Der/die Yogalehrer/In sollte auf jeden Fall informiert werden, damit bei eventuellen Hilfestellungen bzw. Korrekturen mit den notwendigen Sanftheit gearbeitet wird. Vielleicht wäre es auch ratsam, erst einmal yogatherapeutisch da "ran" zu gehen, Yogatherapeuten/Innen sind da entsprechend tiefergehend geschult.

Kripã

Hallo Zeyna,
zu erst einmal möchte ich dir viel Kraft für die anstehende Zeit wünschen. Schön, dass du deine Mutter unterstützt.

Ich würde mich Kripa anschließen, Yoga ist sicherlich eine gute Sache, deine Mutter wird Entspannung und Besinnung nötig haben, wenn ihr das zusammen macht, kann es euch viel Energie geben. Natürlich sollte sie dabei auf ihren Körper hören und nichts erzwingen, aber das ist denke ich selbstverständlich.

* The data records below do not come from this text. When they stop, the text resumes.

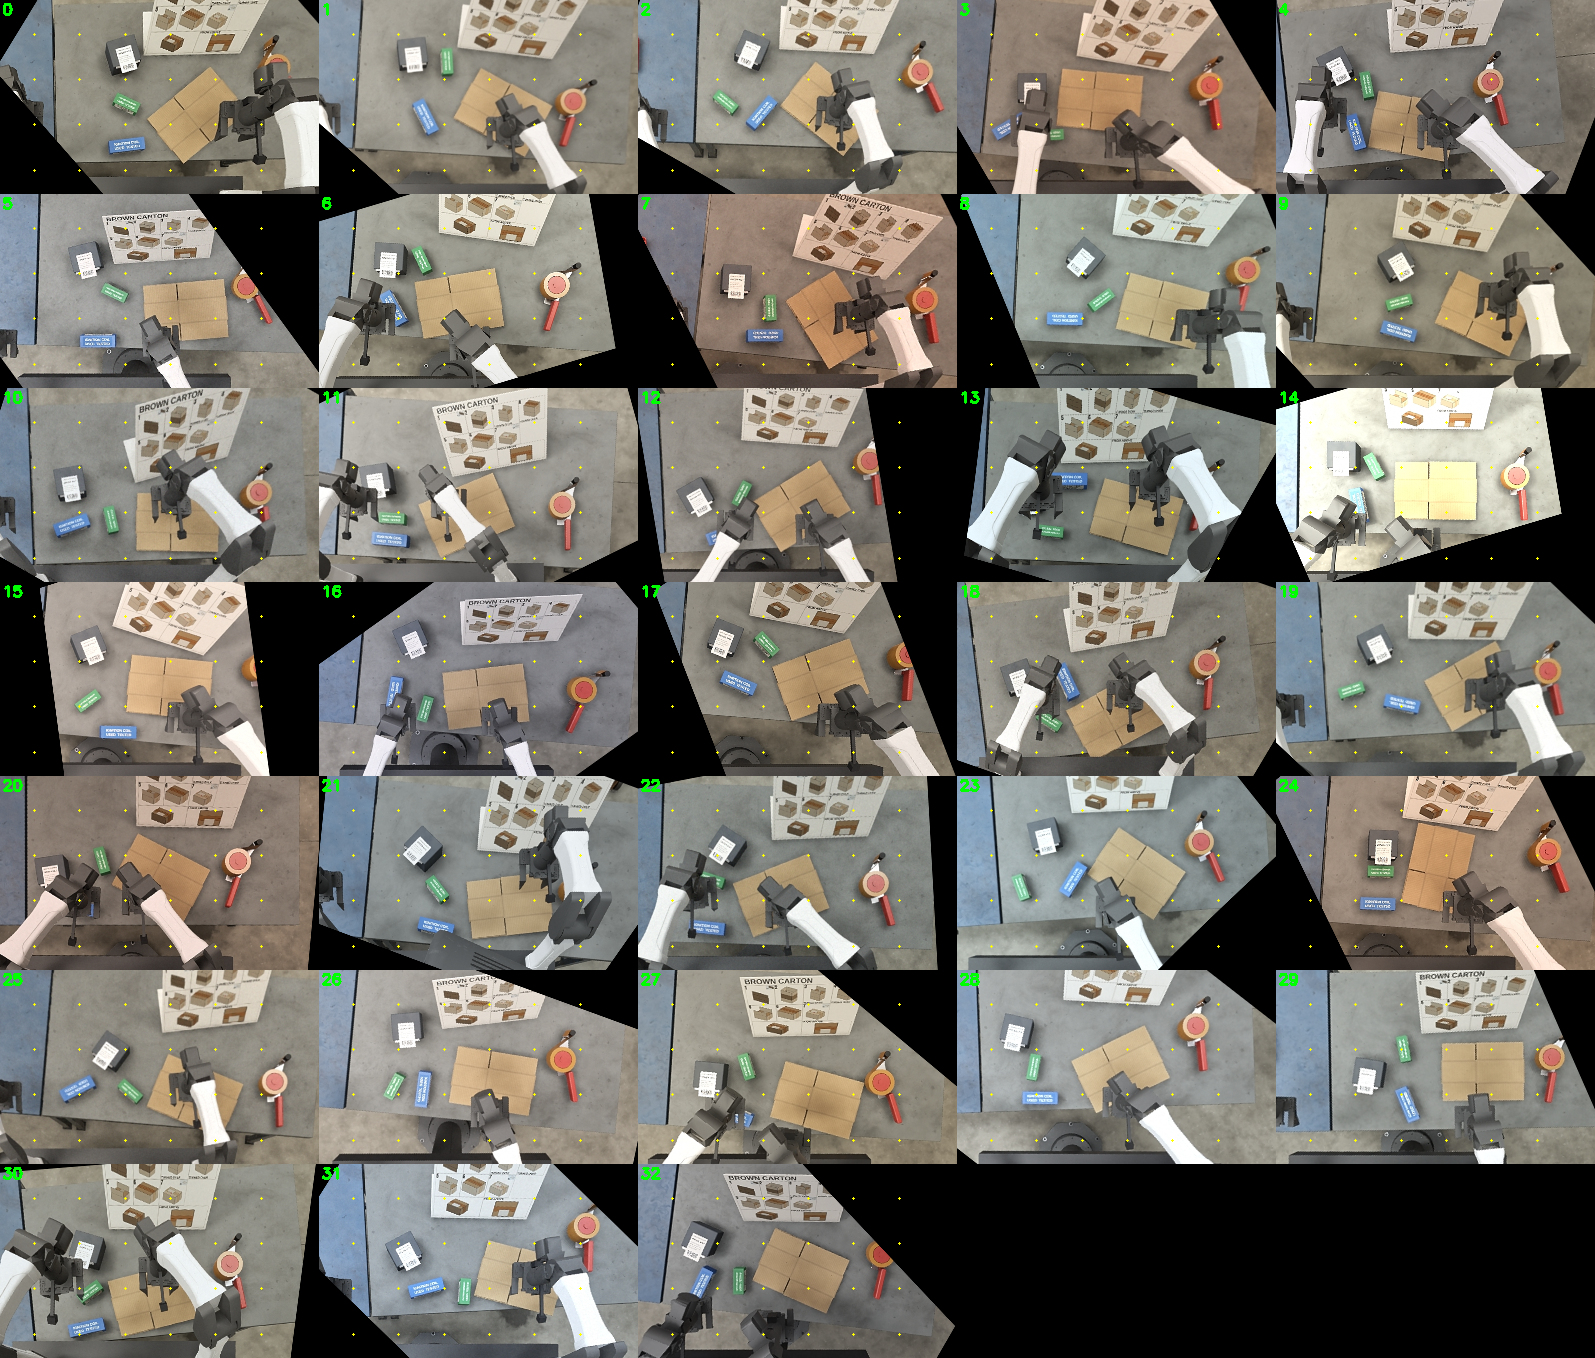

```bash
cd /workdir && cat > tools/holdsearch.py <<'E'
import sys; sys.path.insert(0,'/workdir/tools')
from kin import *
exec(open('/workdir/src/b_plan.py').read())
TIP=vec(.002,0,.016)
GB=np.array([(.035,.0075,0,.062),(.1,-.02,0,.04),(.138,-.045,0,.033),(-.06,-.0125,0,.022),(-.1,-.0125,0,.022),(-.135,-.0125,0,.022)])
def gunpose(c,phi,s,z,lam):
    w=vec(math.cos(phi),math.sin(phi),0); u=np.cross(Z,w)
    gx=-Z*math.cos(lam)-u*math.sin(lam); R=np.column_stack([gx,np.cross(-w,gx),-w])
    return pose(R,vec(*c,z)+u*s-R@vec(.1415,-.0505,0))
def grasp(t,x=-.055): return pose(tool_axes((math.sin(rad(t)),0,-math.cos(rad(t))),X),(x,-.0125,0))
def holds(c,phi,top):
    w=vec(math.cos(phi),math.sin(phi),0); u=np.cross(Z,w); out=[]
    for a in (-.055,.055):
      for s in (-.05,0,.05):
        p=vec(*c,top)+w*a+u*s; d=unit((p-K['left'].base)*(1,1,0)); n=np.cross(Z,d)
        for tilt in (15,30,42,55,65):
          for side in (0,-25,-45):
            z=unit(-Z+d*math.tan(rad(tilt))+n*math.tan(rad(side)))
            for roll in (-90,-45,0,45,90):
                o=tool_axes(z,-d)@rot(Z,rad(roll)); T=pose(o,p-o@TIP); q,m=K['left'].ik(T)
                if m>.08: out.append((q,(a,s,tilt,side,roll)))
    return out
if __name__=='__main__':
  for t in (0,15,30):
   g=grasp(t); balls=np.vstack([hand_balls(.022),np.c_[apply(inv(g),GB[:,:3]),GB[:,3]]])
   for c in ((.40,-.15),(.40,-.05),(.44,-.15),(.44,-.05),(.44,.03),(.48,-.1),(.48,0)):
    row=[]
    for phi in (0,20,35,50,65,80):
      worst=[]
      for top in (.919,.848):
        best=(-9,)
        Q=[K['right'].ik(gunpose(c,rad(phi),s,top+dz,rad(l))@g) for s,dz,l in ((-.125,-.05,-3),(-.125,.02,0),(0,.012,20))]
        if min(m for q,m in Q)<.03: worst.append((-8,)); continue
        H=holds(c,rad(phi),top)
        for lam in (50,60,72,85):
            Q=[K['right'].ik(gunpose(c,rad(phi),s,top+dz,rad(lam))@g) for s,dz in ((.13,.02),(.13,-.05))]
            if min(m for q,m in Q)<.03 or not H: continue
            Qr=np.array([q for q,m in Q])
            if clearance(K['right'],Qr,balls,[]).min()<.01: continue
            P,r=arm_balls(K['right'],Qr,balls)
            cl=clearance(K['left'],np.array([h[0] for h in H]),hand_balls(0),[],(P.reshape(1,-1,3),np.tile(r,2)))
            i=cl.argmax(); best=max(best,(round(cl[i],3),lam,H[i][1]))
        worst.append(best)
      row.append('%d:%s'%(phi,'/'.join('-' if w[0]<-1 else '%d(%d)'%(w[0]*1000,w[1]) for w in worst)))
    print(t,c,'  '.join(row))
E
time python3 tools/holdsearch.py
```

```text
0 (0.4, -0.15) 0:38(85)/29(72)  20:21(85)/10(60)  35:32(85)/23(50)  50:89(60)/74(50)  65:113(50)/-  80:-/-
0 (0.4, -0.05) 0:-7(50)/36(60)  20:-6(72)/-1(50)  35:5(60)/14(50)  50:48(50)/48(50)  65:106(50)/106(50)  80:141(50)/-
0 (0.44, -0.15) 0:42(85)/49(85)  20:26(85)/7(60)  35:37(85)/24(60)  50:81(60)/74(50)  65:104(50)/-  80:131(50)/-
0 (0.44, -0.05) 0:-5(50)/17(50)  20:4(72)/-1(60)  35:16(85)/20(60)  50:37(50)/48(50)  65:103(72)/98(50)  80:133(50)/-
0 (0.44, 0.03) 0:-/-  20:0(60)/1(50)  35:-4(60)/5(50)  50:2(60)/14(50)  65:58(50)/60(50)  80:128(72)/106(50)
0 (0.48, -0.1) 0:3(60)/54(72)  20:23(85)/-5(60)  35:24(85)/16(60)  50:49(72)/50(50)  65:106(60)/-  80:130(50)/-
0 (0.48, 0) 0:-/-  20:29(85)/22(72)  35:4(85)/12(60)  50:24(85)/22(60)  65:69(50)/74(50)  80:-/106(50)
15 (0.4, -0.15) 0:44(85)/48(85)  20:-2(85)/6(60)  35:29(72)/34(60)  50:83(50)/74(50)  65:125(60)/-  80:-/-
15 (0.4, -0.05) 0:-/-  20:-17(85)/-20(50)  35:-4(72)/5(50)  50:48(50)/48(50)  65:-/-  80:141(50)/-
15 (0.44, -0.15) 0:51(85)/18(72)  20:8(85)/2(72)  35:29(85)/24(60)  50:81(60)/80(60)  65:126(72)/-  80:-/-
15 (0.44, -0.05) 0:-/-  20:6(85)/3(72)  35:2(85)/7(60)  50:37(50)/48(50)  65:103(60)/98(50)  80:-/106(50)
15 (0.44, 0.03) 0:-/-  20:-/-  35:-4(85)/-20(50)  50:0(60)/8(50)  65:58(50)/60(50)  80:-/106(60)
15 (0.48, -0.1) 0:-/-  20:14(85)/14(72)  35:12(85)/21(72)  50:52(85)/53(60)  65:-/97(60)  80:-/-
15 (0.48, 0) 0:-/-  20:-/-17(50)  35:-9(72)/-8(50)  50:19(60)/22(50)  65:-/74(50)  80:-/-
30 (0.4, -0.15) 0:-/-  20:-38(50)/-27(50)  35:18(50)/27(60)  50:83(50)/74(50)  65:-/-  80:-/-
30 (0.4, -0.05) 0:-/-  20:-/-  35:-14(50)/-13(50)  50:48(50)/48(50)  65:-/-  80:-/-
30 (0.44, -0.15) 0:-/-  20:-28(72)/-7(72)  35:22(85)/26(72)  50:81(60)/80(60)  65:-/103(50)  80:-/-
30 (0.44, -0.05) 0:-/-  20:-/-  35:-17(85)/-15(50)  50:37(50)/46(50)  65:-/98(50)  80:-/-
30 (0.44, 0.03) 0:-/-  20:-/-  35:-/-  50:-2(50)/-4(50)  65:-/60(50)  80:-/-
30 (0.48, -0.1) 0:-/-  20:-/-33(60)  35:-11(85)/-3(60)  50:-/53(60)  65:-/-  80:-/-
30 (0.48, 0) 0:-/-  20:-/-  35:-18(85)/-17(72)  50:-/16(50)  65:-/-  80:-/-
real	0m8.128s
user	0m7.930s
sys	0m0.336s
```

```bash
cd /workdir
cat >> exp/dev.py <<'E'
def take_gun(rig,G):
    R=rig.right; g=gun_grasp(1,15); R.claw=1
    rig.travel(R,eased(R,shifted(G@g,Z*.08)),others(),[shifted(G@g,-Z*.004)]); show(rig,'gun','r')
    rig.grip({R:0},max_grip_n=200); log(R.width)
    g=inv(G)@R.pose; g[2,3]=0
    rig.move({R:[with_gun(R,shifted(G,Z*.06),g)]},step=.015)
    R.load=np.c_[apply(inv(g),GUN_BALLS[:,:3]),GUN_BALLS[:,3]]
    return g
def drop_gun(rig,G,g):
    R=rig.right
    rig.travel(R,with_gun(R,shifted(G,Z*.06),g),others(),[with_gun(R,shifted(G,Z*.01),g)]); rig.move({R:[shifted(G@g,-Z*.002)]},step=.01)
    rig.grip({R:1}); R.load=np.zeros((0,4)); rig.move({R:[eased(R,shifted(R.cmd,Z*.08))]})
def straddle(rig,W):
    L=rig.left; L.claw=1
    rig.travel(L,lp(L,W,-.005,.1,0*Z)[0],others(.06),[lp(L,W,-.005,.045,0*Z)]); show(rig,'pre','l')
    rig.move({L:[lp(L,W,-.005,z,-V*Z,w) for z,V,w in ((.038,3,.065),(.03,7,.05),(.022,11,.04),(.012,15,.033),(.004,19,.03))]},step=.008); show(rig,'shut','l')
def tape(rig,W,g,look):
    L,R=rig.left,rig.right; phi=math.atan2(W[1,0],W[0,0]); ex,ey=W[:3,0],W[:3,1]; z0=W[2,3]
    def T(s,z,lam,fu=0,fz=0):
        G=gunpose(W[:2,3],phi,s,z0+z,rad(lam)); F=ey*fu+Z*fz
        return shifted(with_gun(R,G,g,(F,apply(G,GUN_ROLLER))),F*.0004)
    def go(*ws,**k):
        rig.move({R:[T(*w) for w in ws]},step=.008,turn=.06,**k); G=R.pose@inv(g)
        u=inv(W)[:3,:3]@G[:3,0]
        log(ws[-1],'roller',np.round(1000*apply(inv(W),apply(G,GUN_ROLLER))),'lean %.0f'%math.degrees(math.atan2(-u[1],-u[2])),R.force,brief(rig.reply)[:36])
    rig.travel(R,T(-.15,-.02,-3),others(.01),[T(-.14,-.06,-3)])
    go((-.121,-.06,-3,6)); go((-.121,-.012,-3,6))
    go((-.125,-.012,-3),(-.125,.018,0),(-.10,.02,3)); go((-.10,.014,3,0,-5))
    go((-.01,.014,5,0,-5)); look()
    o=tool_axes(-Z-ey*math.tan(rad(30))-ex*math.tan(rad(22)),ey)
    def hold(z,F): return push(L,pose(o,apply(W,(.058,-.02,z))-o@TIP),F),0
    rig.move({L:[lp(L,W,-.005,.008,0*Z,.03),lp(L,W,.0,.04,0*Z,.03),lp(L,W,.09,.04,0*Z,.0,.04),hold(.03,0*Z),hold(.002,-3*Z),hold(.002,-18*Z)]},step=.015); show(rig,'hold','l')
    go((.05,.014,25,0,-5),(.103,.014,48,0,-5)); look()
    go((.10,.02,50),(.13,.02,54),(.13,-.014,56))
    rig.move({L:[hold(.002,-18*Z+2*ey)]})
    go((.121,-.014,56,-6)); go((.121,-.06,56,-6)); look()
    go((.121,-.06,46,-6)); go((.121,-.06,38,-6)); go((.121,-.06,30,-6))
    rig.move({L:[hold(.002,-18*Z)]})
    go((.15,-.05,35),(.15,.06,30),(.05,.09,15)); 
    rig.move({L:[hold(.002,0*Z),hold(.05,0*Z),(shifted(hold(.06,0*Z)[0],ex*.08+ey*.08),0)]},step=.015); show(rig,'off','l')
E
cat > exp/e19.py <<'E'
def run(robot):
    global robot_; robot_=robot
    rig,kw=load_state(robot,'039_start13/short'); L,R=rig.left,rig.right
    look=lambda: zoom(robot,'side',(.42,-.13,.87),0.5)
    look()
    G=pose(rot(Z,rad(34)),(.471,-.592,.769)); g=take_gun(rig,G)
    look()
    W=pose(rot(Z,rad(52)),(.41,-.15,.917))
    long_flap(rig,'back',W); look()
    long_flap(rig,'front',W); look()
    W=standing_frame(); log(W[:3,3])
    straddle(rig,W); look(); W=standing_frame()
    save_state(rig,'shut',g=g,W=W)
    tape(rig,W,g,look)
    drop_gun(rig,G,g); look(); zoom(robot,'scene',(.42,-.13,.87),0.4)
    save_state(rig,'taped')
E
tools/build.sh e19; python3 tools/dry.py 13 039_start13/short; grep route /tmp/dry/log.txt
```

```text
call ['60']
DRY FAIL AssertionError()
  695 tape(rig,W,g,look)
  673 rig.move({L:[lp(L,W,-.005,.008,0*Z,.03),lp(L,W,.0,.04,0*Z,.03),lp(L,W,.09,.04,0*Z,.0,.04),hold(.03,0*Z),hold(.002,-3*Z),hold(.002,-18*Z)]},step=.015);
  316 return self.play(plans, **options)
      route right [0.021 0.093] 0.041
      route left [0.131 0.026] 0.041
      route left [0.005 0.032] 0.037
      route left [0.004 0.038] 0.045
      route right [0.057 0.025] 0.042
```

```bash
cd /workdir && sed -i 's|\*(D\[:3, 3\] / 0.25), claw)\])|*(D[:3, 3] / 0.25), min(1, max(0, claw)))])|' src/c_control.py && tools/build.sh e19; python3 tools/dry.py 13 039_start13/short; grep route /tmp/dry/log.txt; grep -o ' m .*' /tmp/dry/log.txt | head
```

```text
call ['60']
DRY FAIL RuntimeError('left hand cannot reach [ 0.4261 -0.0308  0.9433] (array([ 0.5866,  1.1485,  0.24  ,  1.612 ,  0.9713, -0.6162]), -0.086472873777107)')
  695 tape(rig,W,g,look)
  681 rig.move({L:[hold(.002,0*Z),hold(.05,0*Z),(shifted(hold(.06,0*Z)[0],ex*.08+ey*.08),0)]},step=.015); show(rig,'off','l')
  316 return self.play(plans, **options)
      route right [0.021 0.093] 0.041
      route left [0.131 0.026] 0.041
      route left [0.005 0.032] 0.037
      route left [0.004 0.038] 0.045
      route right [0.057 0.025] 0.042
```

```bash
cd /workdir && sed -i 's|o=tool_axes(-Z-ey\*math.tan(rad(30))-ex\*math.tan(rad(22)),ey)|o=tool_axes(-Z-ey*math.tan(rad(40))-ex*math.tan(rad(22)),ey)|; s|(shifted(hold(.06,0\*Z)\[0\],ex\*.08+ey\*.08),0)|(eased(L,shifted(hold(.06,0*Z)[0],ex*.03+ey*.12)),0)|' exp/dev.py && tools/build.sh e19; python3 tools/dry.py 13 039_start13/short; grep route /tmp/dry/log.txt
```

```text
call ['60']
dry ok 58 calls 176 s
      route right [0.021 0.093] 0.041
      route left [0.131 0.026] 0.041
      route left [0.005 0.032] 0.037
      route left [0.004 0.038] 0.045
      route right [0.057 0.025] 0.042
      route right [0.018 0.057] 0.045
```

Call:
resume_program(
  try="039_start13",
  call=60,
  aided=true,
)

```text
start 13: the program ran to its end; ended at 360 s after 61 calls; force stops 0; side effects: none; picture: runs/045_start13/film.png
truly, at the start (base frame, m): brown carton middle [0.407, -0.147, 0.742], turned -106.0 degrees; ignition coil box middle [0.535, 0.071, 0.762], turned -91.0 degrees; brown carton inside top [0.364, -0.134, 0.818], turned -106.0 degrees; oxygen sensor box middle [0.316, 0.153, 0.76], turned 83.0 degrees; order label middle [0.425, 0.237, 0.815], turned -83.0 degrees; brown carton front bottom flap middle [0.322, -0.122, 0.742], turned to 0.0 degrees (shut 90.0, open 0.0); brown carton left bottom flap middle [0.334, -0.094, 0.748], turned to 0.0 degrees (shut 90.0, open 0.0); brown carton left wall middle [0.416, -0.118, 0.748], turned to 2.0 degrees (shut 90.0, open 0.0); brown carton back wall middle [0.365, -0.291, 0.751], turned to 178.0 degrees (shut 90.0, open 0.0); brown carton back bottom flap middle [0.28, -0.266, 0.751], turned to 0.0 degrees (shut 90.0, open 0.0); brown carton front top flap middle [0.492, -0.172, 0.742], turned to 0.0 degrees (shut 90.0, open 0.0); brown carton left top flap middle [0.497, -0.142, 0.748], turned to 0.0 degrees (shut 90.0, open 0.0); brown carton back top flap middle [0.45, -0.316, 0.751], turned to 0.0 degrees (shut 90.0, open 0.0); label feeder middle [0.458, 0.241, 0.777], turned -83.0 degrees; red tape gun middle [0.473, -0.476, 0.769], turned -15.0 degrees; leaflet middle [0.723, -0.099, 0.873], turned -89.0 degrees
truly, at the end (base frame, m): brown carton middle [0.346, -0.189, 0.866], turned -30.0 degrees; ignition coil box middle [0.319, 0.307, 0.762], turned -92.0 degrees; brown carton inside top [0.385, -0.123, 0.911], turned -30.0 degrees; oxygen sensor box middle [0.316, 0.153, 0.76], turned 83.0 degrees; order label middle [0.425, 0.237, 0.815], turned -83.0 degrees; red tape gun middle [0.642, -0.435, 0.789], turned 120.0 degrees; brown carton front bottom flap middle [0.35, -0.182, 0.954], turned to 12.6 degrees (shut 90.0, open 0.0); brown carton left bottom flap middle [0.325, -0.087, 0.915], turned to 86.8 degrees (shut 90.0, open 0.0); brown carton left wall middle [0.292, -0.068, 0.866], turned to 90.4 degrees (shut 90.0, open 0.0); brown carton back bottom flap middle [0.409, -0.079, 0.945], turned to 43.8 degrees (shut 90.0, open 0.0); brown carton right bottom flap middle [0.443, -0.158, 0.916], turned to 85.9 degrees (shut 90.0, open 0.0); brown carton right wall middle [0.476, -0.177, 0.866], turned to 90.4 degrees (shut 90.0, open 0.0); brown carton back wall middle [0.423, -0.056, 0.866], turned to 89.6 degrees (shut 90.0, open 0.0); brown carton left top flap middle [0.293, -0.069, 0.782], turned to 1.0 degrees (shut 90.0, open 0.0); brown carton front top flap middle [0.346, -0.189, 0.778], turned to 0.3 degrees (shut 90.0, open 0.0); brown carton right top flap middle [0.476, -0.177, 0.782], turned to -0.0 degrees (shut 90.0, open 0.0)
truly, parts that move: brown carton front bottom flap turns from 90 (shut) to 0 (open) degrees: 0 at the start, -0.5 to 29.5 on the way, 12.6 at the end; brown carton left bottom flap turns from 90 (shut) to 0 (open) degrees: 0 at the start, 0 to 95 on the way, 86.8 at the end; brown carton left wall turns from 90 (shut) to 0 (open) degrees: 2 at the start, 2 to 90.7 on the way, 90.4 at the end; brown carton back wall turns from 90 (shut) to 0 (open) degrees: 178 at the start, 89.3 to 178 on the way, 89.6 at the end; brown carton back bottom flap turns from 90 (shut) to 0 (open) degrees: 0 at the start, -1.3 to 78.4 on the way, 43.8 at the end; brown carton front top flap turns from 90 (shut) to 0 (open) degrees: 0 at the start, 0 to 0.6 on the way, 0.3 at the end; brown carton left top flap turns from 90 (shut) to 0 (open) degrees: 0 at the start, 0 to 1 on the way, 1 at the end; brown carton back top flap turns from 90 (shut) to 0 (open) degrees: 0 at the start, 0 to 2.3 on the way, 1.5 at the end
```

Da du schreibst sie ist Schmerzpatientin, und jetzt zusätzlich die Chemotherapie, weißt du was sie da an Begleitmedikamenten bekommt? Statt starker Belastung für die Organe durch Opioide könnte medizinisches Cannabis sinnvoll sein, kam mir gerade als Gedanke. Ist natürlich nur ein allgemeiner Hinweis, aber ich weiß aus eigener Erfahrung wie schnell Ärzte zu chemischen Mitteln greifen und natürliche Möglichkeiten vernachlässigen.

Liebe Grüße!

Hallo euch beiden,
vielen Dank für die ausführlichen Antworten. Danke Kripa, für deinen präzisen Rat, da bin ich im Forum hier ja genau richtig gelandet. Wenn ich das richtig verstehe, hast du den Krebs überwunden, wie schön, das freut mich für dich. Ich werde mal nach Yogatherapeuten hier in der Umgebung schauen.
Und auch vielen Dank Brini, das mit dem Cannabis klingt ja interessant, dass es bei Chemotherapien gereicht wird, habe ich schon einmal gehört, kenne mich da aber gar nicht aus warum, aber inwiefern kann es denn bei Schmerzen helfen? Und ja, leider wird viel zu selten auf die Heilkraft der Natur gesetzt.
Liebe Grüße

Hallo Zeyna,
es ist hier zwar nicht das Thema des Forums aber klar, ich schreibe da gerne etwas dazu. Wie du schon richtig weißt, wird Cannabis als Medizin gegen die Symptome einer Chemotherapie gereicht, da es sowohl entspannend wirkt, als auch gegen Übelkeit, zudem appetitanregend.
Ganz grundsätzlich muss ich vielleicht mal folgendes anmerken: Cannabis hat viele verschiedene Wirkstoffe, die beiden bekanntesten sind CBD und THC, THC ist für den Rausch verantwortlich, CBD hingegen hat keine Rauschwirkung. Es gibt Cannabissorten mit verschiedenen Wirkstoffgehälter, teilweise sind einzelne Wirkstoffe fast ganz weggezüchtet, zudem können sie im Labor isoliert werden.
CBD-Produkte kann man inzwischen schon legal kaufen, Cannabis kann seit letztem Jahr von Ärzten in Deutschland verschrieben werden (vorher ging das auch schon, aber nur in Ausnahmefällen).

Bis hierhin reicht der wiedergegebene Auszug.